Cardiff City are still on the Wembley trail after striking twice in stoppage time to beat their Championship rivals Leicester City 4-2.
Cardiff were forced to make four changes from the side that beat Bristol City mainly through injuries and illness. Gavin Rae, Aaron Wildig and Aaron Matthews were all unfit, while Anthony Gerrard escaped his one-match suspension to displace Gabor Gyepes at the centre of defence.
The visitors pushed the Bluebirds back in the opening stages and Martyn Waghorn and Dany N'Guessan both blasted high and wide when well placed.
Clever play by Jay Bothroyd won Cardiff's first corner after 15 minutes and Joe Ledley had the ball in the net only to be whistled up for offside.
The Bluebirds were not to be denied and when Ledley passed out wide to Michael Chopra in the 17th minute, his pinpoint cross was met by a diving Bothroyd who headed into the roof of the net for his eighth goal of the season.
A free-kick by Paul Gallagher led to an equaliser for the Foxes in the 34th minute. His high ball into the danger area was met by a glancing header from Michael Morrison to wrongfoot David Marshall in the home goal.
Five minutes later the Foxes went ahead when a Waghorn through ball was met by N'Guessan who muscled past Paul Quinn before prodding home from close range.
There were no changes at the interval and Leicester came out strongly forcing the Bluebirds back on defence.
In a rare breakaway on the hour, a Chopra shot was beaten out by Chris Weale to Ross McCormack but he was unable to keep his snap shot down.

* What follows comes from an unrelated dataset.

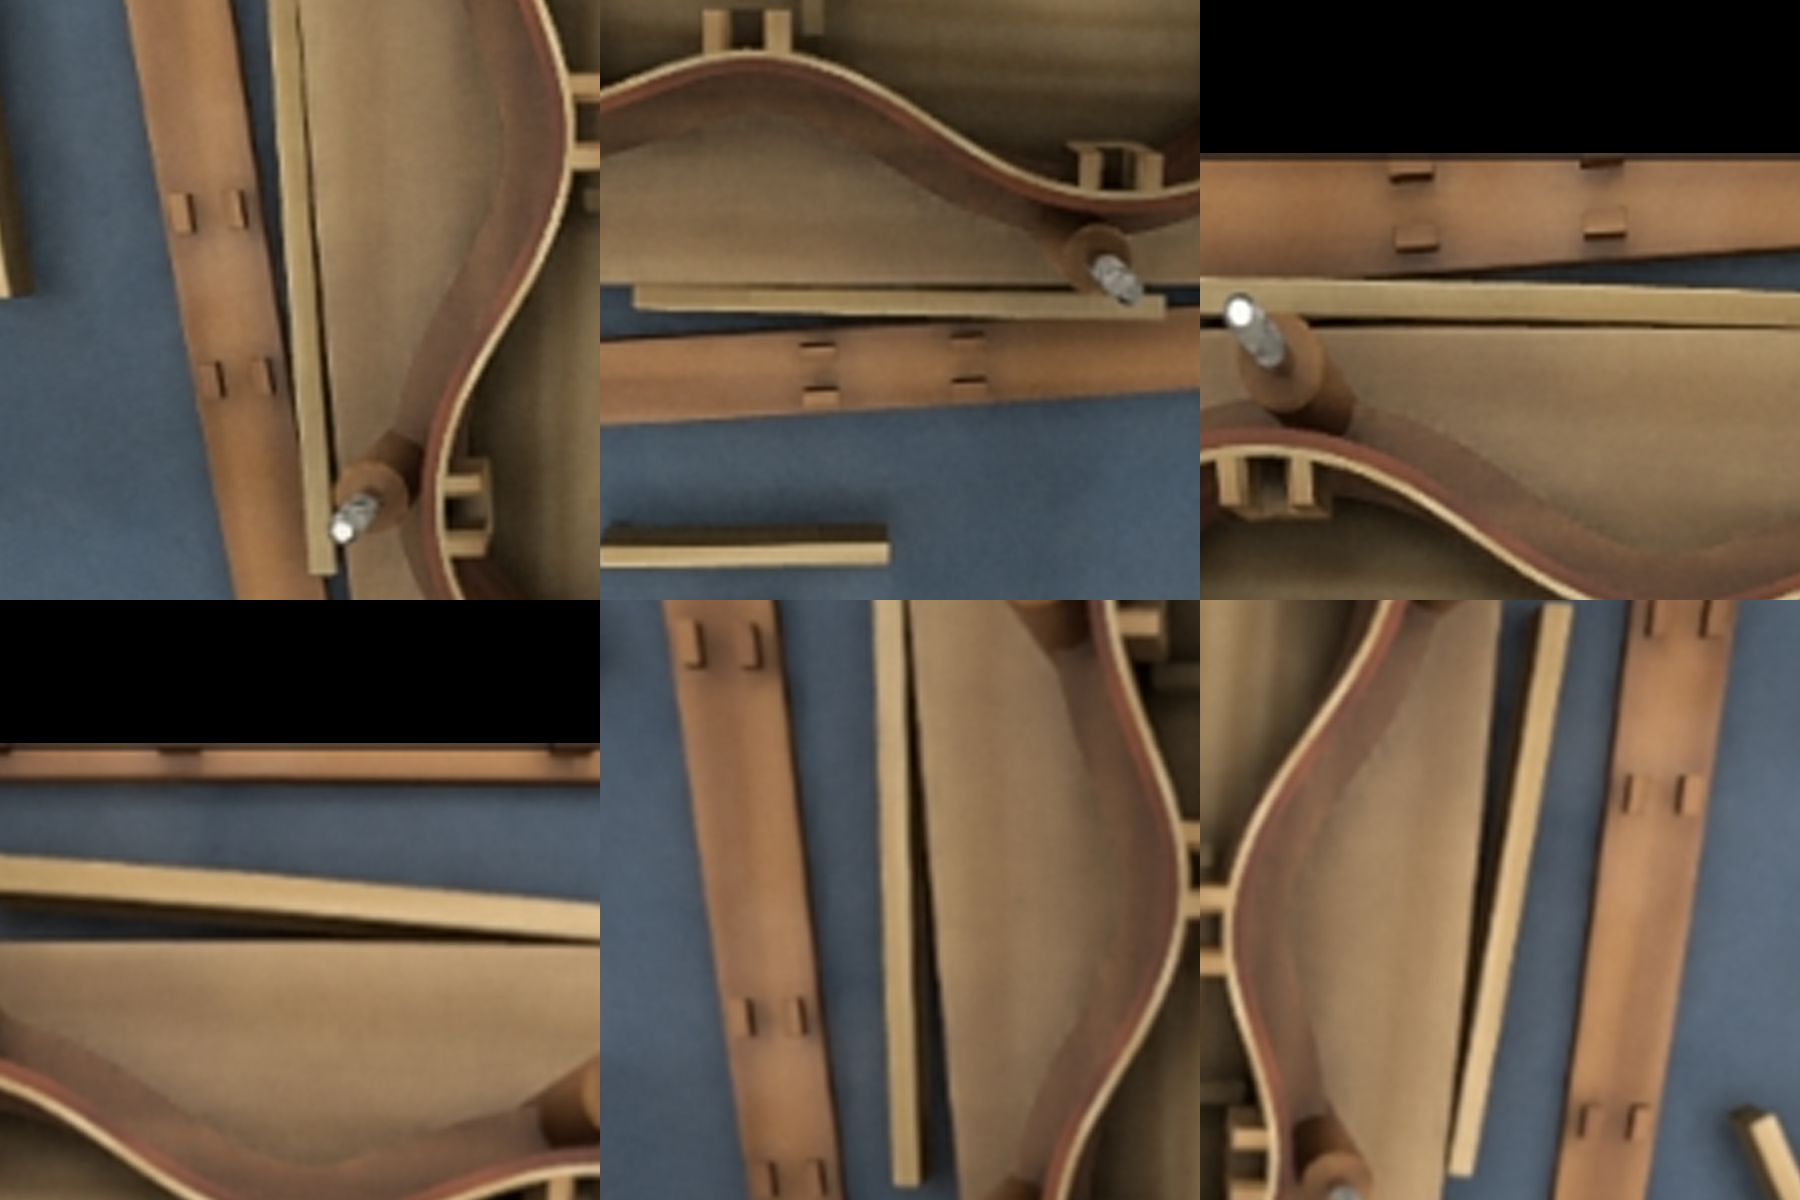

Chris Burke replaced Quinn in the 61st minute with Darcy Blake switching to full-back.
City levelled in the 72nd minute from a set-piece. Blake won a free-kick wide on the right and Peter Whittingham fired over a deep cross that went straight into the Leicester net to make it a staggering 17 goals for the midfielder.
Marshall made a superb double save from a Leicester corner with ten minutes remaining and in the goalmouth scramble that followed, Bothroyd was injured and needed treatment.
Just as a replay looked likely, Burke popped up to drive home in the 90th minute and the cheers had hardly died down when McCormack was on hand to net his first goal of the season to put Cardiff in the fifth round draw.